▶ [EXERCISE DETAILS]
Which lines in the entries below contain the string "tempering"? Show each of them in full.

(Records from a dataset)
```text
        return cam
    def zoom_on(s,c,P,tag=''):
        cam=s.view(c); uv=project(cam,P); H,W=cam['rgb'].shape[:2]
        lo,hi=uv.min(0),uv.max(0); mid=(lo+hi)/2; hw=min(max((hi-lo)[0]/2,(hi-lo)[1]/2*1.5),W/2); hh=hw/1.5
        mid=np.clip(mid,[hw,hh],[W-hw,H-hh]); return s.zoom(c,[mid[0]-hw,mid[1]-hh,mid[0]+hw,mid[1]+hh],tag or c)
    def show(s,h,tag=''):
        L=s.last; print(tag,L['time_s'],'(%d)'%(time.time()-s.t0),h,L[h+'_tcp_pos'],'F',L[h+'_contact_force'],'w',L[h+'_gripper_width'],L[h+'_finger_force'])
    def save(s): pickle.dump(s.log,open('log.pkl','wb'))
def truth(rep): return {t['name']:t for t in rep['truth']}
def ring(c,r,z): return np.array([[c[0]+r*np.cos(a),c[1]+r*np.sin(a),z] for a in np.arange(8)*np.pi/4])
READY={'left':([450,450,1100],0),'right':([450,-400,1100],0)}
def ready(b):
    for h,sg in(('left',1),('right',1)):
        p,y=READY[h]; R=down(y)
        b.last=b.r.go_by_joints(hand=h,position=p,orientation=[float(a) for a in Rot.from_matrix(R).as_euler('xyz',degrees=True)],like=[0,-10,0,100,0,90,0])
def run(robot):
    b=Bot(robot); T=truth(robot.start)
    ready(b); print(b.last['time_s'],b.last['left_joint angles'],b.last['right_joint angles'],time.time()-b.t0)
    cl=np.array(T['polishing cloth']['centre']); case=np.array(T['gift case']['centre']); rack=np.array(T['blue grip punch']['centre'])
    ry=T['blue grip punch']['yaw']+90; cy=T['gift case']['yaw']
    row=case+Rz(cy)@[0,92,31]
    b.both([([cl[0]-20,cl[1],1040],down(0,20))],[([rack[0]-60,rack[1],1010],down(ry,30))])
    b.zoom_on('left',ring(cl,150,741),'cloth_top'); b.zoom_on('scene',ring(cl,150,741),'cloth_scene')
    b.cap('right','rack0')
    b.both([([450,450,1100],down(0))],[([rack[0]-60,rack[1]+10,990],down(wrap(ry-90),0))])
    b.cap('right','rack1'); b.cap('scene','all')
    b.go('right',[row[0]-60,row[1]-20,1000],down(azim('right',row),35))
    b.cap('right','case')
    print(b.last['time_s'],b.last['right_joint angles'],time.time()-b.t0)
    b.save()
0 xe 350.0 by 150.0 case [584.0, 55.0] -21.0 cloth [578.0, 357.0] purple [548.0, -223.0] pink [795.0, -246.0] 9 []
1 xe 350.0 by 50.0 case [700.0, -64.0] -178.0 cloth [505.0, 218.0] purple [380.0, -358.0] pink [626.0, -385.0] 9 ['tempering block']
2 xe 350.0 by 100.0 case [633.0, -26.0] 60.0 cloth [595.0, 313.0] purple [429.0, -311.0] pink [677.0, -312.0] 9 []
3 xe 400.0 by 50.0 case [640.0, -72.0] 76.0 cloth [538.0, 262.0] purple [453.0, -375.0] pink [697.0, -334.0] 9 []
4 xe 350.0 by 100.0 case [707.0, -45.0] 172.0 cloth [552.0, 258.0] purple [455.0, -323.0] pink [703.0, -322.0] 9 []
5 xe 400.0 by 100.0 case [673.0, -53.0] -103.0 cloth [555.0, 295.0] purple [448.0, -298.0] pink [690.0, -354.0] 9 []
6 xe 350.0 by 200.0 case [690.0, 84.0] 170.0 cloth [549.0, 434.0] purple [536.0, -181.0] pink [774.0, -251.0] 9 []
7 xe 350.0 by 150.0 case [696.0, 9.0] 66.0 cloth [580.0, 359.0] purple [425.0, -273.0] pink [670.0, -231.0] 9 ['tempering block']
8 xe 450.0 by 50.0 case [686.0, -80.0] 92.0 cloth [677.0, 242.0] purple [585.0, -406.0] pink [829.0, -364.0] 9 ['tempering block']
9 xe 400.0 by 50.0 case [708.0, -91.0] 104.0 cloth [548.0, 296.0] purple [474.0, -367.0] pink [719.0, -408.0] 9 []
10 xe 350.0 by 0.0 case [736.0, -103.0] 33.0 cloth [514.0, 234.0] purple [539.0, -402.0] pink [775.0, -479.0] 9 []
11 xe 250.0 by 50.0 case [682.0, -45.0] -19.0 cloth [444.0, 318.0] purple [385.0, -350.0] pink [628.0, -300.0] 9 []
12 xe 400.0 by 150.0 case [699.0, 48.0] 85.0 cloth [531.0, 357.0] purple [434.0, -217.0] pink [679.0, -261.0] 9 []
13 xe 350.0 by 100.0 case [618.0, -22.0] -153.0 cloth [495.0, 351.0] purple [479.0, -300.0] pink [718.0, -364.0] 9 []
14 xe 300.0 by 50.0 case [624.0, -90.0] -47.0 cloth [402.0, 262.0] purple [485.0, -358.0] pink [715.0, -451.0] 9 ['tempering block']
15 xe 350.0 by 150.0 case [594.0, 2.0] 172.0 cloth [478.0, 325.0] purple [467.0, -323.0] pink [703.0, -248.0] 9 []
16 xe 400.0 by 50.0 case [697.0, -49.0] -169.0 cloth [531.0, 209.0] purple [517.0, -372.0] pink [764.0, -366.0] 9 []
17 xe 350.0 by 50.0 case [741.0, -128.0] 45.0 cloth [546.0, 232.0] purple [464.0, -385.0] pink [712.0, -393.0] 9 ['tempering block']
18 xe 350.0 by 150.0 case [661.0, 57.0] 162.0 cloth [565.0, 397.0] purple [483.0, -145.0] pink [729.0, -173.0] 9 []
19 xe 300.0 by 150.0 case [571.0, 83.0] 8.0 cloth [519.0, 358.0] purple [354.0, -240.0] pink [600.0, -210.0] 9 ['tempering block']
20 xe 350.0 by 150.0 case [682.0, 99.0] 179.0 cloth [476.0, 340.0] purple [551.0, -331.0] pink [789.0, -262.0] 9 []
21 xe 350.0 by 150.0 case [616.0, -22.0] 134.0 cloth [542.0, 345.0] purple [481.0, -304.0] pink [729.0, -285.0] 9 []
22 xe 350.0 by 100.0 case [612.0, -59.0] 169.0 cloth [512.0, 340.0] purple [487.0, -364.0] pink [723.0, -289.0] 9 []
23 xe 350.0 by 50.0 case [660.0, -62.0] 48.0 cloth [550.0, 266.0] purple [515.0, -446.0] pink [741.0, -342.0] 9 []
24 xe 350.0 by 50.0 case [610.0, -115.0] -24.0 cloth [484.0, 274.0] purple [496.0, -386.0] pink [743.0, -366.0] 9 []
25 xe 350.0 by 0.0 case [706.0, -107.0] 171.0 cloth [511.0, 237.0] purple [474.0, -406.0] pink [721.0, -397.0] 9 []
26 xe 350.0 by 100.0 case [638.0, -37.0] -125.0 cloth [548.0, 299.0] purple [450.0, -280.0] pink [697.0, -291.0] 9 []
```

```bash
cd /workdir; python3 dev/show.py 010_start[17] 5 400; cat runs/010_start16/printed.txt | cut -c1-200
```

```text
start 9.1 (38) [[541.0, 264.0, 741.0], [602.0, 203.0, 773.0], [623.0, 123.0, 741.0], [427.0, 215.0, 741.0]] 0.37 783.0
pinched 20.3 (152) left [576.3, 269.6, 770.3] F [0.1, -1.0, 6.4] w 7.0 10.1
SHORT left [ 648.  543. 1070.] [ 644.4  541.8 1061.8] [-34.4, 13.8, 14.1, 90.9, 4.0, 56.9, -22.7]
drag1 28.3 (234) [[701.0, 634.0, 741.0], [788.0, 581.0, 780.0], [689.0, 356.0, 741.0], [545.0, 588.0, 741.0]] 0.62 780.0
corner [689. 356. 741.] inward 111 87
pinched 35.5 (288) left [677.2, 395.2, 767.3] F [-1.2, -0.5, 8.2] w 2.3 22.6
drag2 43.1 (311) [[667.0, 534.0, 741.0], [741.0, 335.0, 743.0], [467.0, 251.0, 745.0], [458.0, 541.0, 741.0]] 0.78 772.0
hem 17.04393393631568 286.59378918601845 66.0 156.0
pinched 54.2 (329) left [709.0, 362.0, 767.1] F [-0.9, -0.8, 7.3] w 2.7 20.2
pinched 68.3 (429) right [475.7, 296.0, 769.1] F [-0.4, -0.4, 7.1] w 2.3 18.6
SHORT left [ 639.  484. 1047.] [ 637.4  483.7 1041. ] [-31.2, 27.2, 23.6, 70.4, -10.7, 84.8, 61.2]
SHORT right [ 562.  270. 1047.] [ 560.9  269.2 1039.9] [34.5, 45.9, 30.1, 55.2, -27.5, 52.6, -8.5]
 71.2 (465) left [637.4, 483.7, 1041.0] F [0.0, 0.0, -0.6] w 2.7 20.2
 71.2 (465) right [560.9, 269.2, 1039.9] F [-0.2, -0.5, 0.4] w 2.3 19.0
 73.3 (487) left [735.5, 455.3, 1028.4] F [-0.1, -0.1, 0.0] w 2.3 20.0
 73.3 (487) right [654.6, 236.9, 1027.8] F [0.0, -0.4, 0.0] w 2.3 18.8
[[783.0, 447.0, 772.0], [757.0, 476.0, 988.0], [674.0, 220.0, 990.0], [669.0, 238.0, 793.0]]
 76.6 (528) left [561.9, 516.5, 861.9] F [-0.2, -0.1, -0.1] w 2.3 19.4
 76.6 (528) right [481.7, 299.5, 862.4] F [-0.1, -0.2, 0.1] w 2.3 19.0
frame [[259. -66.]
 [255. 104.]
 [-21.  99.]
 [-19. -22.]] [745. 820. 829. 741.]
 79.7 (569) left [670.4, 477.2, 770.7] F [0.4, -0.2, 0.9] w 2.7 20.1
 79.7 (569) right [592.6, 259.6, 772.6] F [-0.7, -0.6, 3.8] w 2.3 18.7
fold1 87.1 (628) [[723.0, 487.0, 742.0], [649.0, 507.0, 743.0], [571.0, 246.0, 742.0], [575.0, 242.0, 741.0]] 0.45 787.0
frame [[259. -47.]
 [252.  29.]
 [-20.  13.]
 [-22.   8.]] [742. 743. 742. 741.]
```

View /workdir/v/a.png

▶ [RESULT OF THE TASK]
1 xe 350.0 by 50.0 case [700.0, -64.0] -178.0 cloth [505.0, 218.0] purple [380.0, -358.0] pink [626.0, -385.0] 9 ['tempering block']
7 xe 350.0 by 150.0 case [696.0, 9.0] 66.0 cloth [580.0, 359.0] purple [425.0, -273.0] pink [670.0, -231.0] 9 ['tempering block']
8 xe 450.0 by 50.0 case [686.0, -80.0] 92.0 cloth [677.0, 242.0] purple [585.0, -406.0] pink [829.0, -364.0] 9 ['tempering block']
14 xe 300.0 by 50.0 case [624.0, -90.0] -47.0 cloth [402.0, 262.0] purple [485.0, -358.0] pink [715.0, -451.0] 9 ['tempering block']
17 xe 350.0 by 50.0 case [741.0, -128.0] 45.0 cloth [546.0, 232.0] purple [464.0, -385.0] pink [712.0, -393.0] 9 ['tempering block']
19 xe 300.0 by 150.0 case [571.0, 83.0] 8.0 cloth [519.0, 358.0] purple [354.0, -240.0] pink [600.0, -210.0] 9 ['tempering block']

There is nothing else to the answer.